English Literature Lesson Plan: Discussion Questions for Hamlet

Purpose: The following questions can be used throughout reading Hamlet. They can be used to get discussion started or when discussion digresses. They can also be used as prompts for student journal writing. If used for journal writing, be sure to give students specific writing lengths. Approximately two to three paragraphs of writing for each question are sufficient. These questions will also be helpful when reviewing for the essay exam.

1. Have you ever experienced a transitional period in your life? Maybe it was with your family, with a friend, or at an after school job. How did you handle the situation? Did you have any friends or family who helped you?

2. Each of the following characters can be argued as the tragic hero of Hamlet: Hamlet, Gertrude, Ophelia, or Laertes. Who do you think is the tragic hero or heroine of Hamlet and why? In your argument, define tragic hero and give three reasons for your choice.

3. From whose point of view is Hamlet told? Why do you think Shakespeare chose this point of view? Pick a different character from the play. How would the story change if it were told from that character’s perspective?

4. Do you see Hamlet’s inaction to avenge his father’s murder as good or bad? Do you sympathize with or pity Hamlet? Do you dislike or fear his inaction? Explain why you feel this way. Find two passages from the play that support your opinion.

5. Recall the soliloquies in Hamlet, and choose one. Define soliloquy. Who is talking? What is he or she saying? How do soliloquies let the audience in on what the character is thinking or feeling? Which is your favorite soliloquy and why?

6. Compare Oedipus and Hamlet. Name three similarities and three differences of their characters. Which of the two characters do you like, dislike, or relate to and why?

7. Time and disguise are two key issues in Hamlet. Many of the passages describe the time as being “out of joint,” and the characters often spy on each other. How does this affect the tone of Hamlet? First define tone. Then, describe the tone of Hamlet in your own words, and use examples from the play to support your description.

8. Define irony.
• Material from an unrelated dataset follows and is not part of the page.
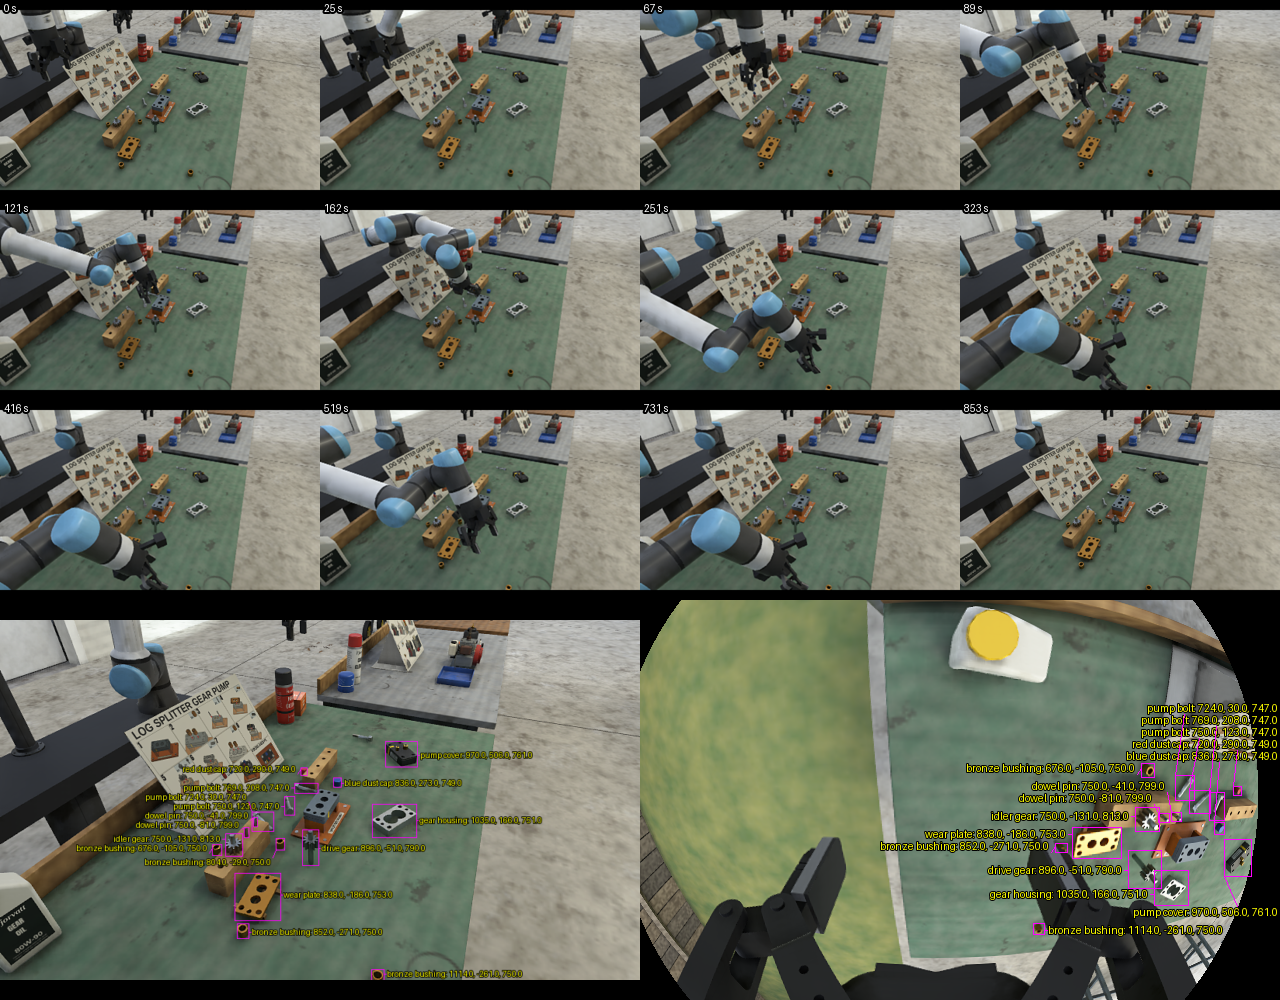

Choose three characters in Hamlet and explain why their actions in the play are ironic. What do these characters say to others, and how does this contrast their actions?

9. Pick any character in any scene from Hamlet. If you were an actor, how would you perform this character in this particular scene? What clues does Shakespeare give in the lines before or after the character’s lines to let the actors know what to do? How would you portray the scene as the actors would have done in Shakespeare’s time at the Globe?

10. Pick one sentence from the play that you think is the most important point or best explains the play. Explain why.